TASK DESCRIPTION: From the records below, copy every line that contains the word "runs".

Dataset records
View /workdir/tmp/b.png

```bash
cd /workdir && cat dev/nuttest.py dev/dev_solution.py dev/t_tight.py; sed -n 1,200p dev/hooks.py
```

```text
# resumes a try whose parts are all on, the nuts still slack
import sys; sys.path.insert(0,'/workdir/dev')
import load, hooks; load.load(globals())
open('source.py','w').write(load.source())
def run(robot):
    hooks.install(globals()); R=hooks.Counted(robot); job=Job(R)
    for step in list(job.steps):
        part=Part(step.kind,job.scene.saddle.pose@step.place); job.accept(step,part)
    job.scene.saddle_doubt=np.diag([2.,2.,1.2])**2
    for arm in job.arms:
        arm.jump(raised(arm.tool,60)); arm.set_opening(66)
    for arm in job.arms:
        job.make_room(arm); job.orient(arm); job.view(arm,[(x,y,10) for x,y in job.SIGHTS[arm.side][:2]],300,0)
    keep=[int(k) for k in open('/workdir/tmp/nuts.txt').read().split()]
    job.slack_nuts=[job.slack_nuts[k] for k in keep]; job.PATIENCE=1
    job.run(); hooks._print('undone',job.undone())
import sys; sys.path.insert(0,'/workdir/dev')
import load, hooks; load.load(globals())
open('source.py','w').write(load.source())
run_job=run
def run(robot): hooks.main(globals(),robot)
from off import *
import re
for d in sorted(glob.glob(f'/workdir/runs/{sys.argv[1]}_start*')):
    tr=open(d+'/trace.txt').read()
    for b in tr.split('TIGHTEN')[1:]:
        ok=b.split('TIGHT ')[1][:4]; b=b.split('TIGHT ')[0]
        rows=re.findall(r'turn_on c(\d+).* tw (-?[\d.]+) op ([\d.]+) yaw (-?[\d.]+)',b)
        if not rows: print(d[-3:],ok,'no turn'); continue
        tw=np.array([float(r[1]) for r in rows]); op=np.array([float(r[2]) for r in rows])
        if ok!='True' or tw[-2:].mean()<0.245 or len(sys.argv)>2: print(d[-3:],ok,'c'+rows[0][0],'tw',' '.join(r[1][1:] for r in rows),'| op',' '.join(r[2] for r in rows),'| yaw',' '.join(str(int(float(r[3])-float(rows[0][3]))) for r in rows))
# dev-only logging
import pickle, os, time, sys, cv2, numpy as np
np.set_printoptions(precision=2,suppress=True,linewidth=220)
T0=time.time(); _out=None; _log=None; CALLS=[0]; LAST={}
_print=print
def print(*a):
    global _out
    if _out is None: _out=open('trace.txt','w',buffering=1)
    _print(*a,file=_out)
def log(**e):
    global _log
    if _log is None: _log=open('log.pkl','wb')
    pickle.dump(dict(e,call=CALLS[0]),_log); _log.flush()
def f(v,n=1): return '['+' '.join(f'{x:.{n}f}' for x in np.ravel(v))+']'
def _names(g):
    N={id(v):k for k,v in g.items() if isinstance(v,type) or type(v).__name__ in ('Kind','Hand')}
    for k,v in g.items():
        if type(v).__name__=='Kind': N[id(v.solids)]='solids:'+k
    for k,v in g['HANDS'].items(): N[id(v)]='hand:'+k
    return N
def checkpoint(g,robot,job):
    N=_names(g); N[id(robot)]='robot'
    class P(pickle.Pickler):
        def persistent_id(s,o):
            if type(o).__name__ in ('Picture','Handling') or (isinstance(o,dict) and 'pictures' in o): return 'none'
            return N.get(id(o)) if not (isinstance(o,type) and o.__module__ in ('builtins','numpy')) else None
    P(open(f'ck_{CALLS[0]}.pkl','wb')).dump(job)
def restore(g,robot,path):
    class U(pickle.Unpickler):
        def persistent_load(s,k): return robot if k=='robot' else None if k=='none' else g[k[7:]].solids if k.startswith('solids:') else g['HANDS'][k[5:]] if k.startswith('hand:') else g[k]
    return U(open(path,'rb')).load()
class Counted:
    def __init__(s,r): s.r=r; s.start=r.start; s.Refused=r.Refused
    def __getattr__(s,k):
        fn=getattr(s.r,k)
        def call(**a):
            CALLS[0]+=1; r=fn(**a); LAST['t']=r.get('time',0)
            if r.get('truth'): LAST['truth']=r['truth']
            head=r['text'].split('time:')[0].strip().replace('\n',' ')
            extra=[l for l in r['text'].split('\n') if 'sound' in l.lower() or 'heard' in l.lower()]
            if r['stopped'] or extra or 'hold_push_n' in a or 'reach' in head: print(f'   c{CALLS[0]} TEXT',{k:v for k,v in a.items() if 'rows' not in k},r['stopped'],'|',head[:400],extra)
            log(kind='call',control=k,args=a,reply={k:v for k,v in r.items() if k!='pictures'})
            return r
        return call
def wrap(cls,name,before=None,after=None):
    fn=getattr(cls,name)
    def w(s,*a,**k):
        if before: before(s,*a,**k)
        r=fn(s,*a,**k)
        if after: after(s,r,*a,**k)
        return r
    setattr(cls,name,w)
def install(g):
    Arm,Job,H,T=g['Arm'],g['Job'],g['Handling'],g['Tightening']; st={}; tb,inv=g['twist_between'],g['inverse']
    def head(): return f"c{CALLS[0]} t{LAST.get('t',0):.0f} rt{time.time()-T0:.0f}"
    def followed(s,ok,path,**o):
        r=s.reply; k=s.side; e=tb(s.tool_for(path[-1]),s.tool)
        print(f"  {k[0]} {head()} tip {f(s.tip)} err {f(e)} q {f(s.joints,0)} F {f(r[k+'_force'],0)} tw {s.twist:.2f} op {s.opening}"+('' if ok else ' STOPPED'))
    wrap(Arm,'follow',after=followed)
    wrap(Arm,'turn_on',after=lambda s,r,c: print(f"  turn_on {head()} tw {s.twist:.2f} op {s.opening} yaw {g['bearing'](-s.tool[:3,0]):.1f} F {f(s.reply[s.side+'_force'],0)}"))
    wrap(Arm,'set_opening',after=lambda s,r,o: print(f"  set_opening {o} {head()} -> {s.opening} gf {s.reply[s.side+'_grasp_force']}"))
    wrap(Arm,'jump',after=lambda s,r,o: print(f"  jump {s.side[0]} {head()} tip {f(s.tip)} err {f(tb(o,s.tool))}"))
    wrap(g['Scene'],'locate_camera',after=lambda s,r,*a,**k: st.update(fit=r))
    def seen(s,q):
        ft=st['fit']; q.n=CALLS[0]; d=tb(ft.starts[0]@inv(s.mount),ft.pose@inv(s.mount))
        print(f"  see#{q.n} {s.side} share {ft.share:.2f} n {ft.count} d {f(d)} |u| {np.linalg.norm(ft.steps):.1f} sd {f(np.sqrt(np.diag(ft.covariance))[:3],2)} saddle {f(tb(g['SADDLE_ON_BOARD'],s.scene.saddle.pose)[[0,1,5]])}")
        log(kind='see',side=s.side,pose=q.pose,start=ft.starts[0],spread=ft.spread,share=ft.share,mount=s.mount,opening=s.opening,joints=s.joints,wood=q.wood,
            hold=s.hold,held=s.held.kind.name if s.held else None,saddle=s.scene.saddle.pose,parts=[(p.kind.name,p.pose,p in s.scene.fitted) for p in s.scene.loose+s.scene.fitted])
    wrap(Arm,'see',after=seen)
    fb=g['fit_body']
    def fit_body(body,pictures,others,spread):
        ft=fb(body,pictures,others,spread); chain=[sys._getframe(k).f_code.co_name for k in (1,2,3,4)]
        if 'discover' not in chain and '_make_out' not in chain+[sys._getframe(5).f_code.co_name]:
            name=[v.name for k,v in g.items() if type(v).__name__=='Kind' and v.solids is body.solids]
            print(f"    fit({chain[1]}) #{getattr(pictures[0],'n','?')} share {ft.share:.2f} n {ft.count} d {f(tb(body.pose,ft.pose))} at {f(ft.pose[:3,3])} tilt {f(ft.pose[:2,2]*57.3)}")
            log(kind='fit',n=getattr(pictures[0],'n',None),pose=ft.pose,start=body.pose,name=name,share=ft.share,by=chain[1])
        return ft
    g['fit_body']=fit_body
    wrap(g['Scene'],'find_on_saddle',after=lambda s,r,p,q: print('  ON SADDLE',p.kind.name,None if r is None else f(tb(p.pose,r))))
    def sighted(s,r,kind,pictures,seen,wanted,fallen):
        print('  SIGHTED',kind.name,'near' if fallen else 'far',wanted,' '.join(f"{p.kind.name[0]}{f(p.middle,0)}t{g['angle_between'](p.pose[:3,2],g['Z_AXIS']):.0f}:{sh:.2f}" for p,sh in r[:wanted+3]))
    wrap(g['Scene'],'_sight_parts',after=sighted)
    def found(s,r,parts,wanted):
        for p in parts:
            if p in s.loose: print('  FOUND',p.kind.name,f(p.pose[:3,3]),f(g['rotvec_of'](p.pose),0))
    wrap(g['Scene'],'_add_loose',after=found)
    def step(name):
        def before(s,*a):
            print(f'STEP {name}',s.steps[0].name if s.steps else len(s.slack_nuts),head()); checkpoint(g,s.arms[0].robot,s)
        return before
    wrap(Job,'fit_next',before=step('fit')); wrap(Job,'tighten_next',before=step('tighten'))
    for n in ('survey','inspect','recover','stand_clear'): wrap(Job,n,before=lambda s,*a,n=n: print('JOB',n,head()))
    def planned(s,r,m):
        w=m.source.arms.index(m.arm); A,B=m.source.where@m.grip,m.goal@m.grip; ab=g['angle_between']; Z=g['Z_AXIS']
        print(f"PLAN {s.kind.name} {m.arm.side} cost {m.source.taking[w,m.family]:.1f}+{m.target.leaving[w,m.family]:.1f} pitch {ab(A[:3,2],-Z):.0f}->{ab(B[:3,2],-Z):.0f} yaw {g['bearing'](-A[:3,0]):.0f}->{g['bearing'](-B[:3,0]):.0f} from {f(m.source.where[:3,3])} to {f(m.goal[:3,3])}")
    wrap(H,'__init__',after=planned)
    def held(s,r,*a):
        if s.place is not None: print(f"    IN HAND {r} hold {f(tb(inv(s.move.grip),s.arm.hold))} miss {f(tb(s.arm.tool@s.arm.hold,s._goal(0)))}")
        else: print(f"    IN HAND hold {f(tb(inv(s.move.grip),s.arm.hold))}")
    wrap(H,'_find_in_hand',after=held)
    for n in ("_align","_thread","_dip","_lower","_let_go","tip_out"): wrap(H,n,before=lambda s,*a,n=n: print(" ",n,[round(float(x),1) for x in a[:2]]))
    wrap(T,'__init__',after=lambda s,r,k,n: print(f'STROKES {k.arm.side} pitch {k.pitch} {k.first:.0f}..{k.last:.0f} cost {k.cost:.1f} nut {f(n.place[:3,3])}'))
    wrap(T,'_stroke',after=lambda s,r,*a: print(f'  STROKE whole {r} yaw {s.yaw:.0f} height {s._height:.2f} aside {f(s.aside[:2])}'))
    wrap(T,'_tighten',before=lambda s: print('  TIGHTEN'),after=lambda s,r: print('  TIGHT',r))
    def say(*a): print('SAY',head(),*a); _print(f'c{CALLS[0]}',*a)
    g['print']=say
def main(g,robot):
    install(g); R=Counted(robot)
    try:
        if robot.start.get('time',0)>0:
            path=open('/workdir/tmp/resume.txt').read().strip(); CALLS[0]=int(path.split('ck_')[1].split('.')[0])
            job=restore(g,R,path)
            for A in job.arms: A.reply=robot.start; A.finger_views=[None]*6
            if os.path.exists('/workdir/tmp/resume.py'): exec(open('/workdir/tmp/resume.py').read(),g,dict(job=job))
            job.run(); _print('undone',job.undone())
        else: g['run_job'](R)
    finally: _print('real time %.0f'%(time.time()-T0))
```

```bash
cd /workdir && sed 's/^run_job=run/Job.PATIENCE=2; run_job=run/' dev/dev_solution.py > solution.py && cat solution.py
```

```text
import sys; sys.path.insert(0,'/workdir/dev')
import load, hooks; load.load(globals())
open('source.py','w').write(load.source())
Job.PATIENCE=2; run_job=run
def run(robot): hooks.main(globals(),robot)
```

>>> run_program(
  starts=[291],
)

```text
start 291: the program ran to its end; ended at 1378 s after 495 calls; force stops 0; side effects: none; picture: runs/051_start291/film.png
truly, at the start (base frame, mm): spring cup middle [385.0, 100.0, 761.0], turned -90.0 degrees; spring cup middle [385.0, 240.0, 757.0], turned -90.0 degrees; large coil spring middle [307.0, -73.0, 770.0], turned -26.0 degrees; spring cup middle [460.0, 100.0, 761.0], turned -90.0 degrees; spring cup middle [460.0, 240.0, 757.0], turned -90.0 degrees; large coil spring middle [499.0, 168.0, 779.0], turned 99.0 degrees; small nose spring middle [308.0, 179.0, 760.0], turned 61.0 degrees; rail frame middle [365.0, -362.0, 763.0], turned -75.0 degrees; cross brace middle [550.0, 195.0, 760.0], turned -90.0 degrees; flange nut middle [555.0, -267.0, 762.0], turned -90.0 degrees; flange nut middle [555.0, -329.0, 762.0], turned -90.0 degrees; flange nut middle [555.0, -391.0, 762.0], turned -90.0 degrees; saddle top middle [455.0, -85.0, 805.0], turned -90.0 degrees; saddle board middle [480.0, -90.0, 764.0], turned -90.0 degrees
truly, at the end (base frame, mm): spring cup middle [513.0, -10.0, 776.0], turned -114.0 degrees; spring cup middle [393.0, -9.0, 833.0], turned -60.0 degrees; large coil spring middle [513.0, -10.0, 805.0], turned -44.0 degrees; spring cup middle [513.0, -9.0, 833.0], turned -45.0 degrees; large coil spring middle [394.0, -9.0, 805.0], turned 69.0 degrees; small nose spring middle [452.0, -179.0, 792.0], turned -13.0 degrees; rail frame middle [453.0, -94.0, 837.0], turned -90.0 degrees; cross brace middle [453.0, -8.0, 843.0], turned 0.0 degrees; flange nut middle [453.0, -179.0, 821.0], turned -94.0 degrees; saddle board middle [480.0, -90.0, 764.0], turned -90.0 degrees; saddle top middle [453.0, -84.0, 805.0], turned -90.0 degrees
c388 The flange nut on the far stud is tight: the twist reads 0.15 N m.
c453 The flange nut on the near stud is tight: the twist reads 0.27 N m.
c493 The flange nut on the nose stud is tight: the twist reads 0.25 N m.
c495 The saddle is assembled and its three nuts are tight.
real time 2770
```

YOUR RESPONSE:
for d in sorted(glob.glob(f'/workdir/runs/{sys.argv[1]}_start*')):
start 291: the program ran to its end; ended at 1378 s after 495 calls; force stops 0; side effects: none; picture: runs/051_start291/film.png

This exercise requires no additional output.